5.2 Evaluation Metrics
In addition to the qualitative evaluation through the visuals in Figures 7–17, we provide a quantitative evaluation that quantifies the quality of a given map \( \phi \) via (14) \( \begin{equation} \mathcal {D}_\mathrm{grd}(\phi) = \frac{1}{|\phi |} \sum _{(s_i, t_j) \in \phi } g(\varrho (s_i), t_j) \hspace{2.84544pt} / \hspace{2.84544pt} \rho \end{equation} \) where \( \varrho (s_i) \) is the ground-truth correspondence of \( s_i \) on the target mesh and \( \rho \) is the average edge length on the target mesh (for the interpretation of the map distortion in terms of edge counts). In order to simplify comparison to the most of the methods in literature, we use the error-fraction metric in Figure 16 with the units of the plots identical to the ones used in Kim et al. [2011].
5.3 Results
Two sets of isometric pair matchings are shown in Figures 8 and 10 where the former also displays the robust maps that guide the dense matching. Both figures demonstrate cases free of topological noise.
For the more challenging case of matching under topological noise, we still establish stable robust maps (Figure 11) that enable us to produce promising smooth dense maps with possibly unmatched regions around the noisy areas (Figures 12–15, and 17).
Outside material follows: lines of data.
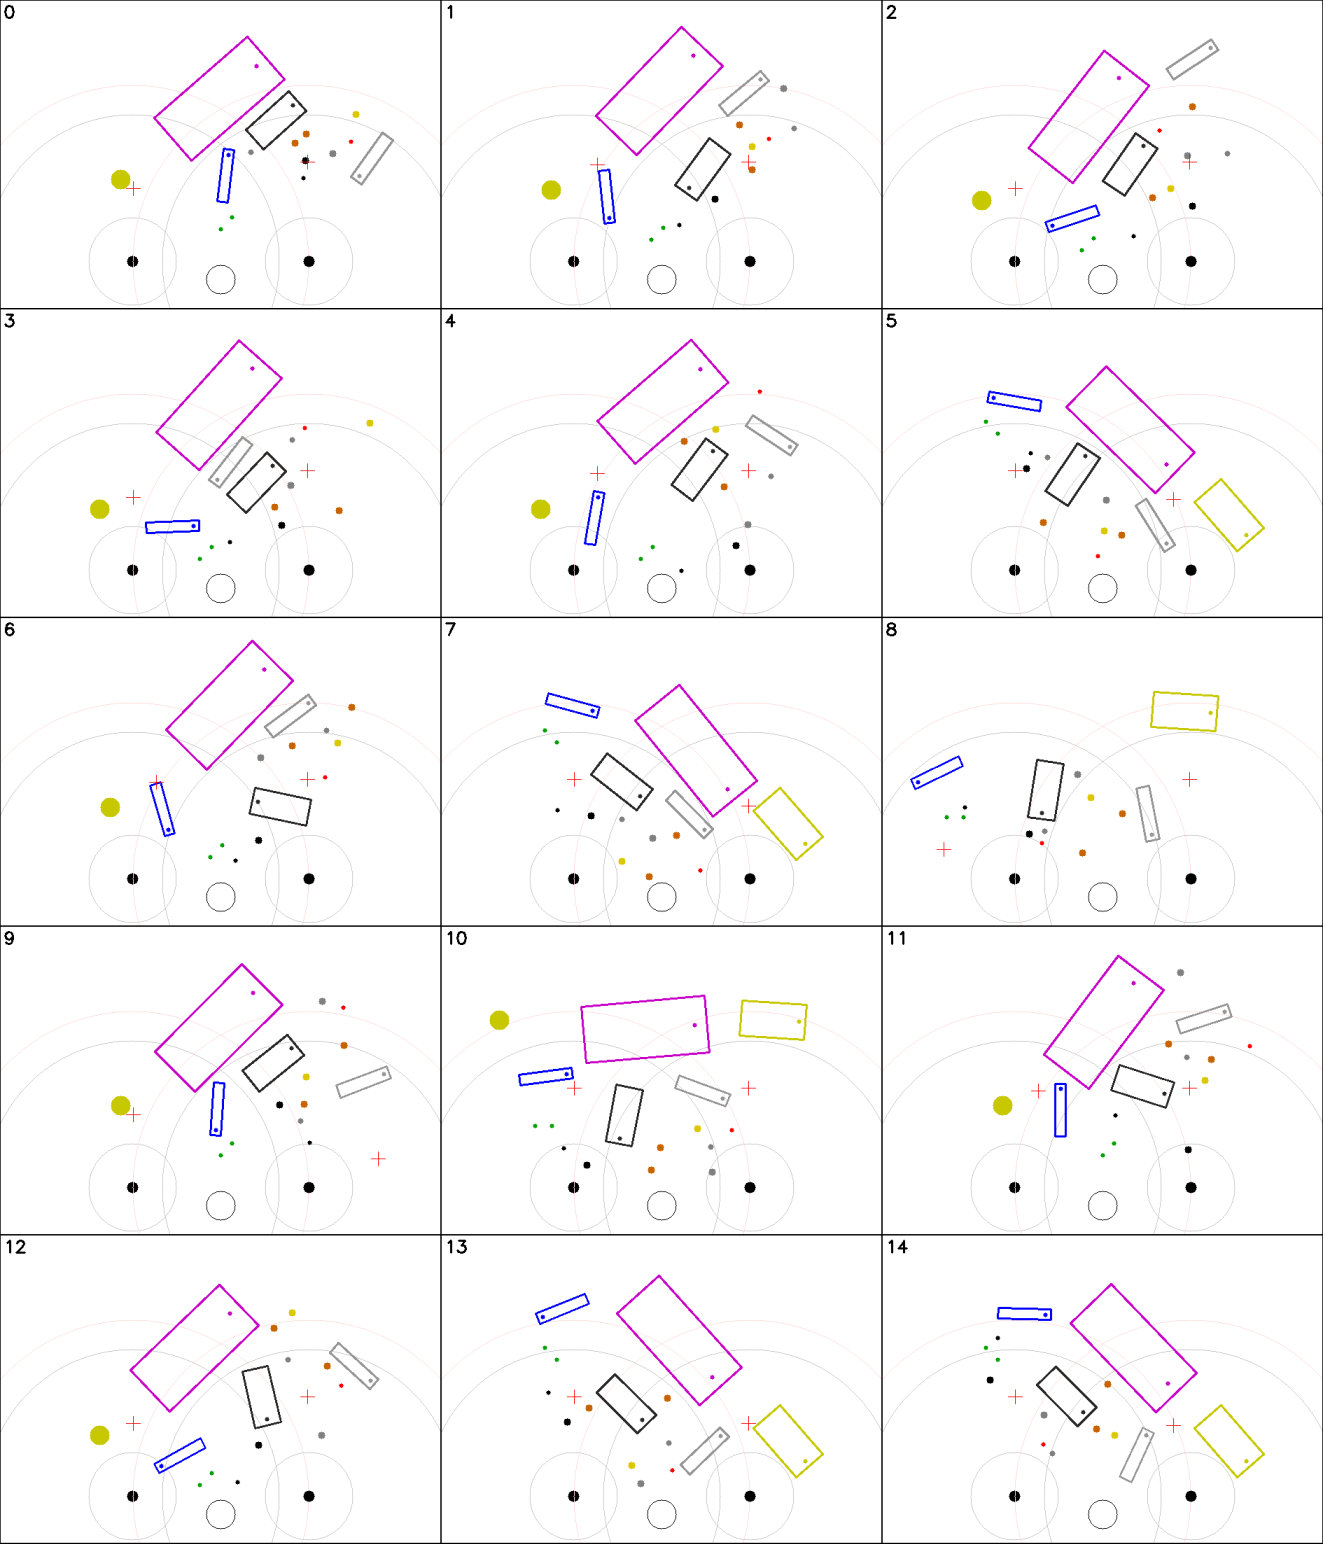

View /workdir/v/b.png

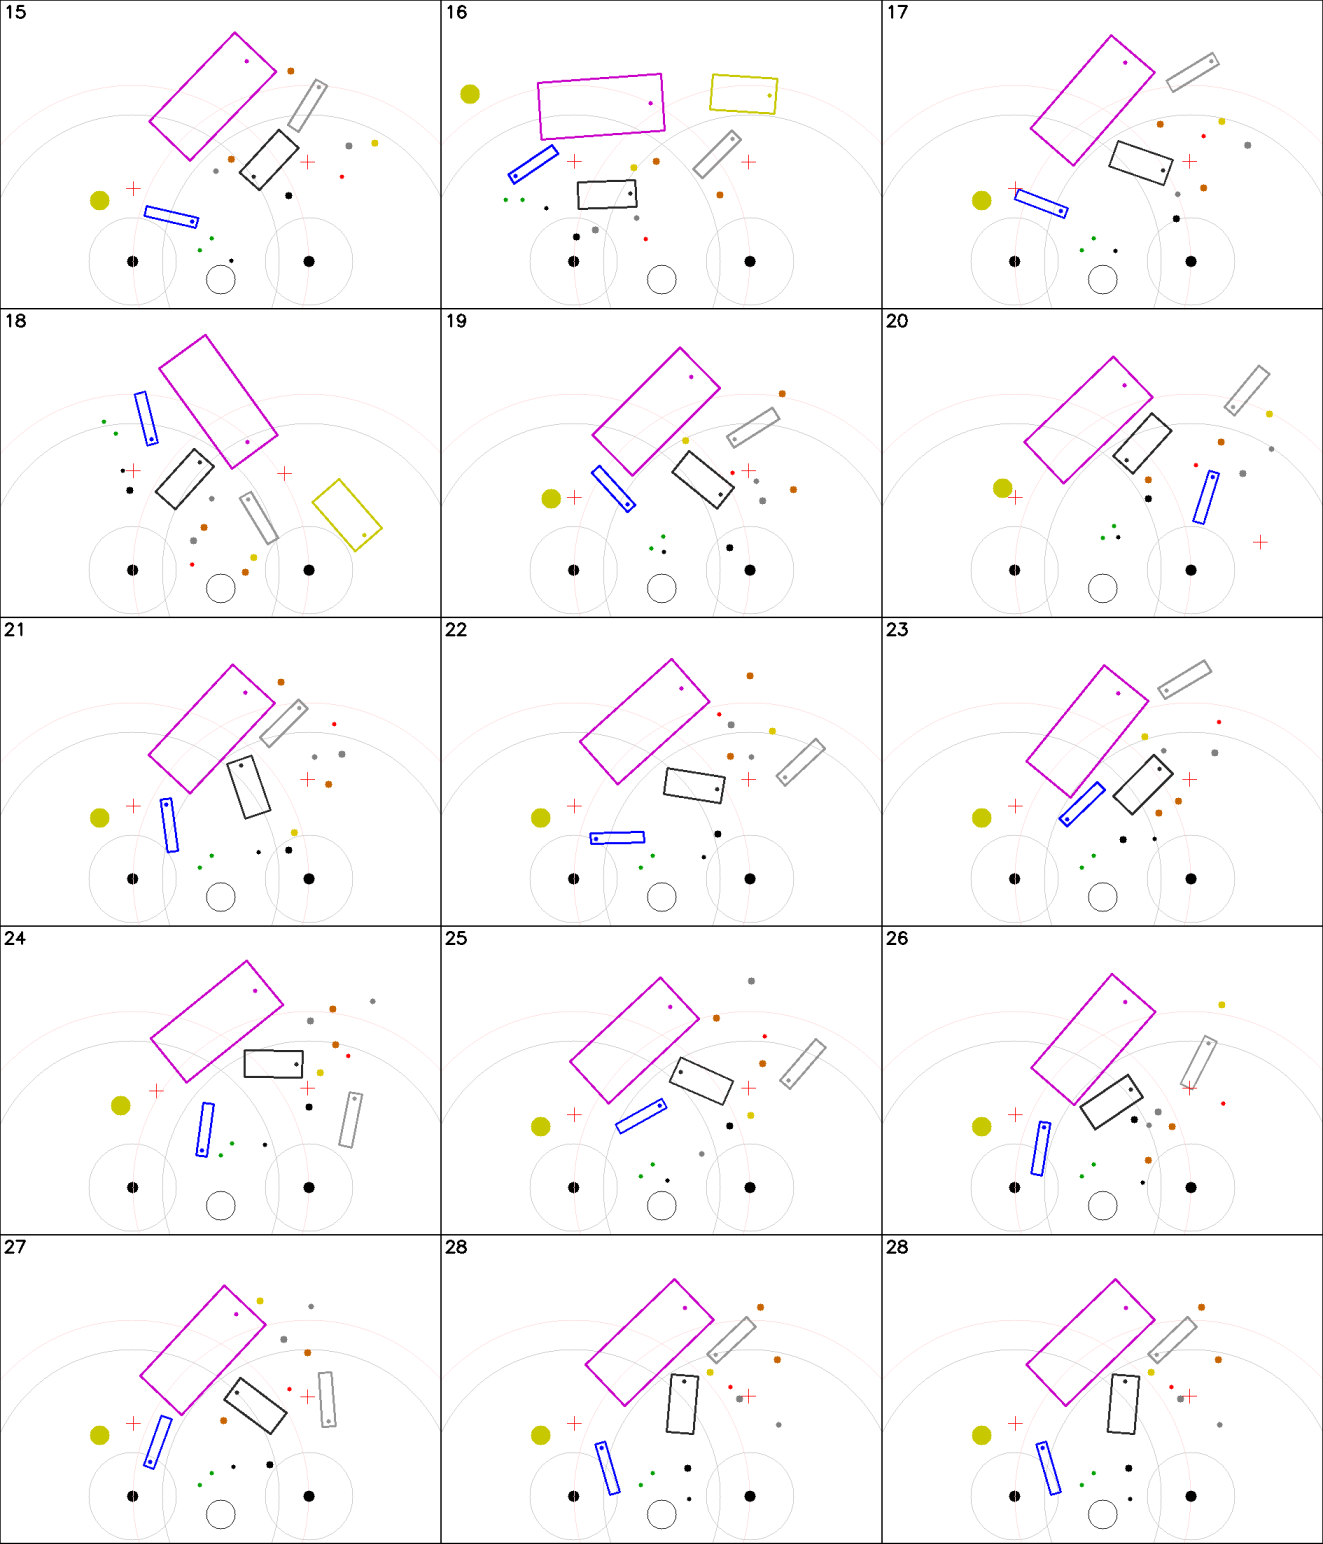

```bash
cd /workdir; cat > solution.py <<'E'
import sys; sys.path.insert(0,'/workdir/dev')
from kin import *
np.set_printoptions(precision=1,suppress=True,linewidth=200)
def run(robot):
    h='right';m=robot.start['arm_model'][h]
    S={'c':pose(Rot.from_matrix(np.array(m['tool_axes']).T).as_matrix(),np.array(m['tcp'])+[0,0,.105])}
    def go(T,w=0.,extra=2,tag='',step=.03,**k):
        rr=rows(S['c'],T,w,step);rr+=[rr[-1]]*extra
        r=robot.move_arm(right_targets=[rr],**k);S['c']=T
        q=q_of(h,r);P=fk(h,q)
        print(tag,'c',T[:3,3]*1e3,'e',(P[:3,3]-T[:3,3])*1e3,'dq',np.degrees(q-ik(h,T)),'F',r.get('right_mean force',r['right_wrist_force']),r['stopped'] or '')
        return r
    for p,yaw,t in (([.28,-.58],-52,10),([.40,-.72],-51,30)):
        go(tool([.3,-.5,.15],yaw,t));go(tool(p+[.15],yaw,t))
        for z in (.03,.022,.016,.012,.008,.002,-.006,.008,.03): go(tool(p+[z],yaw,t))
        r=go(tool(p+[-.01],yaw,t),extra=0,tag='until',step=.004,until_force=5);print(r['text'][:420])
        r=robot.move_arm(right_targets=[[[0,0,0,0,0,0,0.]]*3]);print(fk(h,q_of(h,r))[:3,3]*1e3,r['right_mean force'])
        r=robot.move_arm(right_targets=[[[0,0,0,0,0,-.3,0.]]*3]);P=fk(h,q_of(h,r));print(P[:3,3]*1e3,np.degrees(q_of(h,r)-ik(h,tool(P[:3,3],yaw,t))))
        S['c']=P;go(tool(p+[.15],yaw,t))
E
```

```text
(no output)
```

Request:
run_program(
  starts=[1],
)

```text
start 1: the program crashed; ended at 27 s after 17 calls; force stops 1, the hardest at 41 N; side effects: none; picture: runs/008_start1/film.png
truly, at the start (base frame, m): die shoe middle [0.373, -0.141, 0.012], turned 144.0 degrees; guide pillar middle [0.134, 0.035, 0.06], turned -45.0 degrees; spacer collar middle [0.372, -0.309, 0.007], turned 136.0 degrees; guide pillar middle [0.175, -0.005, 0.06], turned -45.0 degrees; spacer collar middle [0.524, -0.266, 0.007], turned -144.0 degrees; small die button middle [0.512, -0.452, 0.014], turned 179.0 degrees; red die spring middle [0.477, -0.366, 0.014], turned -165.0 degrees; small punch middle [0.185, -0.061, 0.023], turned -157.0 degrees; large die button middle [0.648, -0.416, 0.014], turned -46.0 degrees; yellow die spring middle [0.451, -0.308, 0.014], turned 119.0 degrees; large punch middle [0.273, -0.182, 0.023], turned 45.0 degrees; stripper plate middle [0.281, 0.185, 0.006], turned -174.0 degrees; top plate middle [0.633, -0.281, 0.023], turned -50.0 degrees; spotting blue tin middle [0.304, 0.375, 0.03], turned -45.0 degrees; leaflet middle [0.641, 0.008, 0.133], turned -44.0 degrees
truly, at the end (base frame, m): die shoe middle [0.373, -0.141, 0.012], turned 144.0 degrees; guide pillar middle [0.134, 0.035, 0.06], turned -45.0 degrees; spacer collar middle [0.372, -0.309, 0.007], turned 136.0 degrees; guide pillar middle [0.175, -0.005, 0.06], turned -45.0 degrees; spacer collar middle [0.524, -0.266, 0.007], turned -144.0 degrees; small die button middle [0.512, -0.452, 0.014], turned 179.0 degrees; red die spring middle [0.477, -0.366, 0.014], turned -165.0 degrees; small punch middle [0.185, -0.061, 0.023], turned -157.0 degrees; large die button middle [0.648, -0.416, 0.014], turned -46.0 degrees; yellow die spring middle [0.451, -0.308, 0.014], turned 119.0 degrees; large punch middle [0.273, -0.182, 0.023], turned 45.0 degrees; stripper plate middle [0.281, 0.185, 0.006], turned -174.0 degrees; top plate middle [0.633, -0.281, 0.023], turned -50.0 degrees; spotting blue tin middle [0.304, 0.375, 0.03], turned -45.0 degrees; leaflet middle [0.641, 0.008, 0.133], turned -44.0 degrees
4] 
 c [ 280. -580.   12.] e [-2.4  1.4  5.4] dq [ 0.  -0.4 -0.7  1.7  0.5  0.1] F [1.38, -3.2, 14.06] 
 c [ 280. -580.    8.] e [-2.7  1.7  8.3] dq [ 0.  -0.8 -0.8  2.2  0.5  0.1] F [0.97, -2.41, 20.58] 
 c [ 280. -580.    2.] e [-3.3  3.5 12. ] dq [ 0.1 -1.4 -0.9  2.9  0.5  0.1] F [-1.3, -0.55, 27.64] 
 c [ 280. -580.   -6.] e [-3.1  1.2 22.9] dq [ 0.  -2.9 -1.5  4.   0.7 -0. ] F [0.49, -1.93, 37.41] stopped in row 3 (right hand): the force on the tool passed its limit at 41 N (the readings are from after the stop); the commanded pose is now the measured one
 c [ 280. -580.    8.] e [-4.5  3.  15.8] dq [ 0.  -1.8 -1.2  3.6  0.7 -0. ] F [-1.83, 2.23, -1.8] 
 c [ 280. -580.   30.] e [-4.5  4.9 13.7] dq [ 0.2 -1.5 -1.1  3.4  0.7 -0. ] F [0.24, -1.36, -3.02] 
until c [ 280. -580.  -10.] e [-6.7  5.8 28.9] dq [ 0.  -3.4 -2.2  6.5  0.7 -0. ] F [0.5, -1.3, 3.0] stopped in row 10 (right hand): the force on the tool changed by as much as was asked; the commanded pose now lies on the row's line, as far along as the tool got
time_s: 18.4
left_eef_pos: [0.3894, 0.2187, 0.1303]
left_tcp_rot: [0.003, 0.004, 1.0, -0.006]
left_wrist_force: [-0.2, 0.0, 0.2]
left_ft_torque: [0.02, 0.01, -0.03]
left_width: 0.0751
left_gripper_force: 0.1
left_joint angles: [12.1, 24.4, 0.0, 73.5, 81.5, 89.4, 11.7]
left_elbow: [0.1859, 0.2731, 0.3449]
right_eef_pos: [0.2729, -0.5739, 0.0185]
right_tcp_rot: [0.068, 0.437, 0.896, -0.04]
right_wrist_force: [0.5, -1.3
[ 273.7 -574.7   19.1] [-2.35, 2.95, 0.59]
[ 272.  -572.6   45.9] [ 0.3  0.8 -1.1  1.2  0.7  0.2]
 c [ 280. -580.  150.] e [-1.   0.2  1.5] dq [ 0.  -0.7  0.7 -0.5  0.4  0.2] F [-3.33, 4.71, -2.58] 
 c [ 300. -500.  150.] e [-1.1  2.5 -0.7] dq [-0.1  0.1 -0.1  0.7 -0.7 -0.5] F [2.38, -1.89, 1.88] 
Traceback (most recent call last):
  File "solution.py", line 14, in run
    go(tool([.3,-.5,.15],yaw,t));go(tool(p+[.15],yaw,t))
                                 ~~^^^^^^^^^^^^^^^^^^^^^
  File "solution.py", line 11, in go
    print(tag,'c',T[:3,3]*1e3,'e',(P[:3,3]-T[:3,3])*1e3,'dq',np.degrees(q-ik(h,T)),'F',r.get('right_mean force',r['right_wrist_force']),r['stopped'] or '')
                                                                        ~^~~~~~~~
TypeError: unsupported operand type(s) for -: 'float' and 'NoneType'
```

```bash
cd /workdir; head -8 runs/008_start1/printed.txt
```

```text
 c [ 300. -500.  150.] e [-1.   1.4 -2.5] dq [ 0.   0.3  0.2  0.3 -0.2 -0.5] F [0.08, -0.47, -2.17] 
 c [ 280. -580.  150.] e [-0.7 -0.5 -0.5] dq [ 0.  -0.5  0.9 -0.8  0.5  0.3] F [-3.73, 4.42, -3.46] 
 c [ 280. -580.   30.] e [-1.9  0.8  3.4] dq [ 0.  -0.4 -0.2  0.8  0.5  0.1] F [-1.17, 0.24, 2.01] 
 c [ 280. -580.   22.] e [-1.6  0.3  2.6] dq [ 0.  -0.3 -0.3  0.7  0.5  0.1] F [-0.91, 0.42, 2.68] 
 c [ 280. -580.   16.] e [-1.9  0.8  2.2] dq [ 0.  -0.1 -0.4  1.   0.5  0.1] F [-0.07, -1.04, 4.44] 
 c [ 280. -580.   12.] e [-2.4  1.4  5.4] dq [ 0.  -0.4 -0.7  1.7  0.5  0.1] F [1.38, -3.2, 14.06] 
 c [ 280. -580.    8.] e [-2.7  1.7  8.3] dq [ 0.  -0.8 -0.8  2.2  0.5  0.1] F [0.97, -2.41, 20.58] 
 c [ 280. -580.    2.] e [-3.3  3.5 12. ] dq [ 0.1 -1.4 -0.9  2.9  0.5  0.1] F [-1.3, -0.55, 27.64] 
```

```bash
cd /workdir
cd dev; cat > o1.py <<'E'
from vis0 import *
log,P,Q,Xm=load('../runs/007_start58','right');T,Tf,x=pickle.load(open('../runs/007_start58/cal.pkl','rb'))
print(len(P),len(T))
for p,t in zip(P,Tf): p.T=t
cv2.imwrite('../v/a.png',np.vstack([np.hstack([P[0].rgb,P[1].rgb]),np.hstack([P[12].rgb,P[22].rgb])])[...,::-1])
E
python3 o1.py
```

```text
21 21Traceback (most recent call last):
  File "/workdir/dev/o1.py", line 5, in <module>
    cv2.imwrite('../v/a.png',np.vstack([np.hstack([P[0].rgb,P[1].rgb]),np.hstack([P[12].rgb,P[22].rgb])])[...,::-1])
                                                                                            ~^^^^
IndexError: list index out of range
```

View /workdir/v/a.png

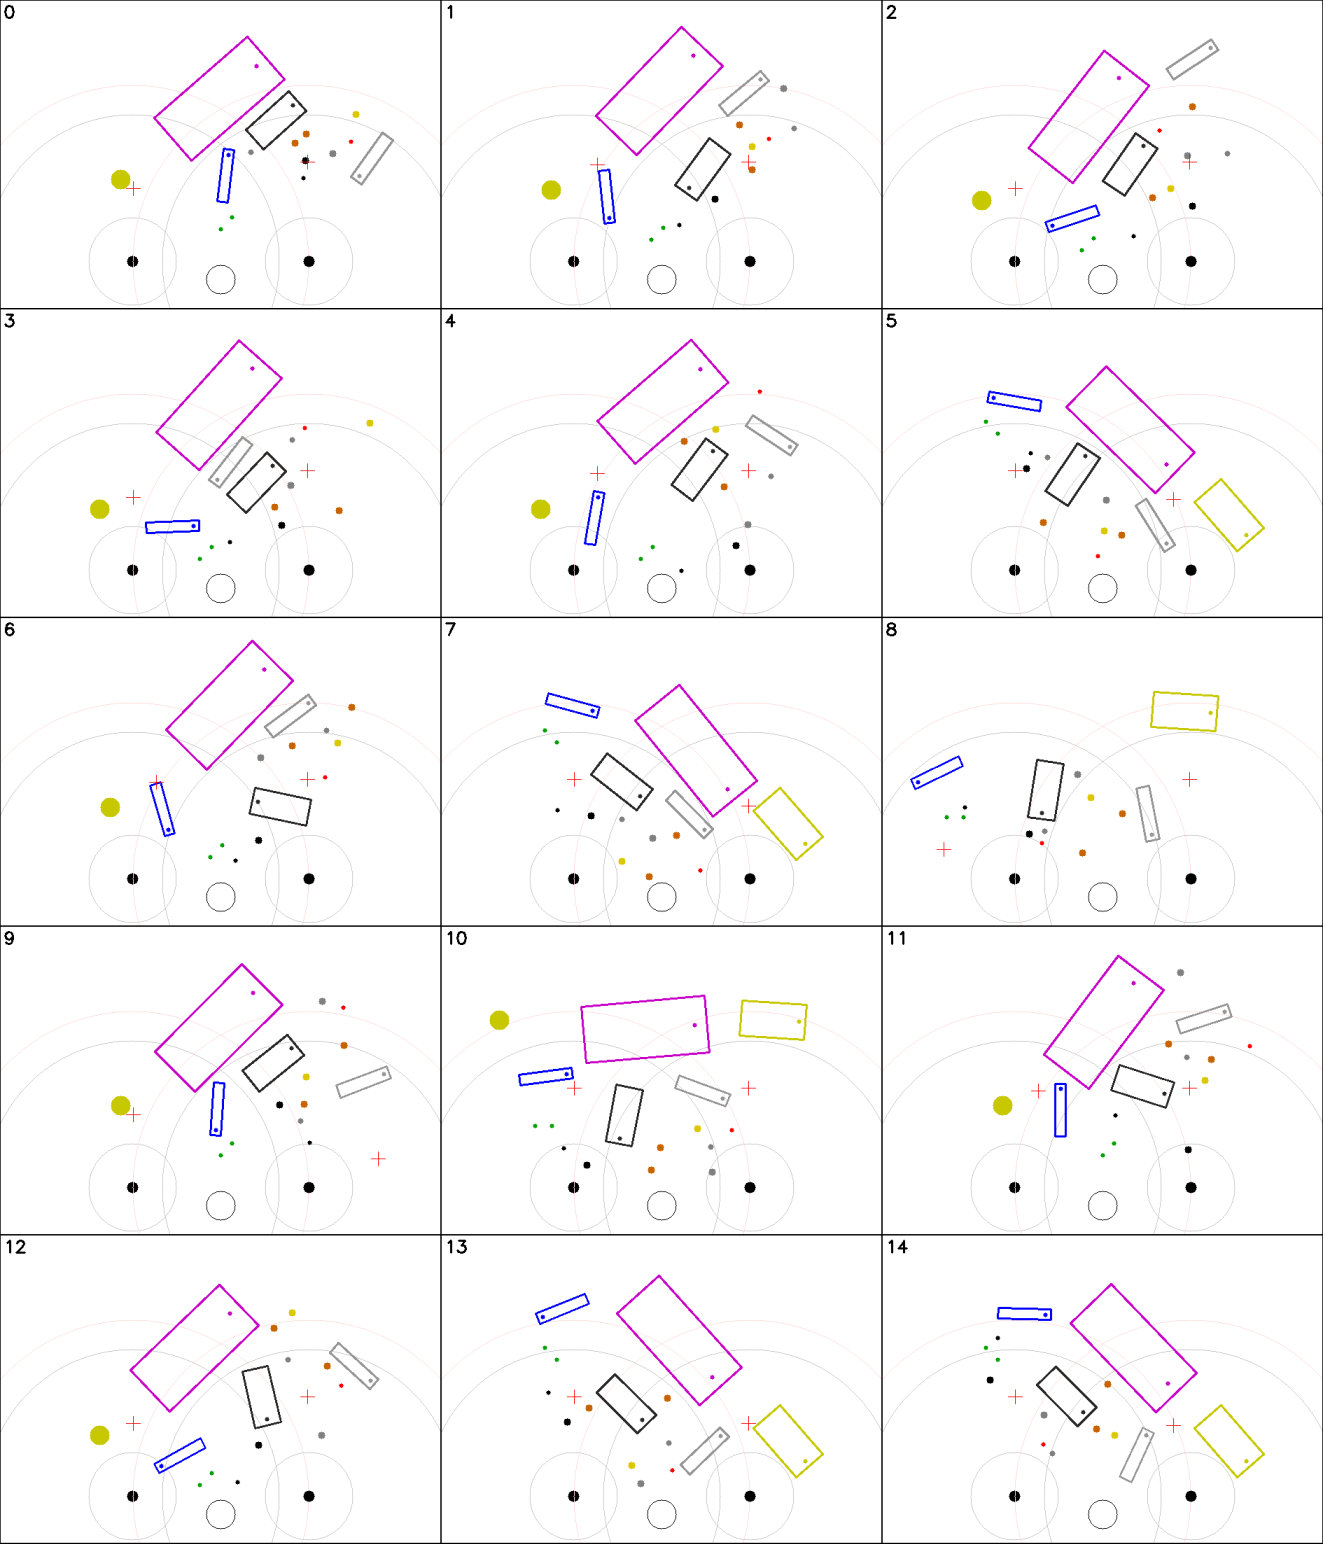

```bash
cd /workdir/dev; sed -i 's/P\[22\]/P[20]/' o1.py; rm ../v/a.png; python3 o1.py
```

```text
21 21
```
We perform further qualitative analysis with the topological noise case using real scan data, specifically using meshes with topological noise and holes caused by bad acquisition (Figure 13(c) and (d)). For quantitative evaluation of this scan set, we use the online server that reports in cm the average ground-truth error per pair using the Euclidean distance between the estimated projections and the ground-truth projections. By obtaining a score of 12.849cm over 40 test pairs, we outperform only 3 of the 35 public methods. We improve to 4.385cm after excluding our 13 symmetrically flipped results, e.g., first two pairs in Figure 13(d), making us outperform six more methods. Note that we had to match our unmatched vertices (Section 4.8) in order to comply with the server. Note also that most of the methods in this benchmark are learning-based and trained on the same dataset, hence lack in generality. The other ones rely on a pose prior where the shapes are brought to a potentially manual initial alignment for good convergence. Our method is general, training-free, fully-automatic, and did not use even one landmark correspondence initialization in order to produce its results.
Quantitative analysis over all other datasets with ground-truth information are given in the sequel in comparison with the state-of-the-art methods (Table 1 and Figure 16), where we also conduct an ablation study concerning different components of our algorithm (Section 5.3.2).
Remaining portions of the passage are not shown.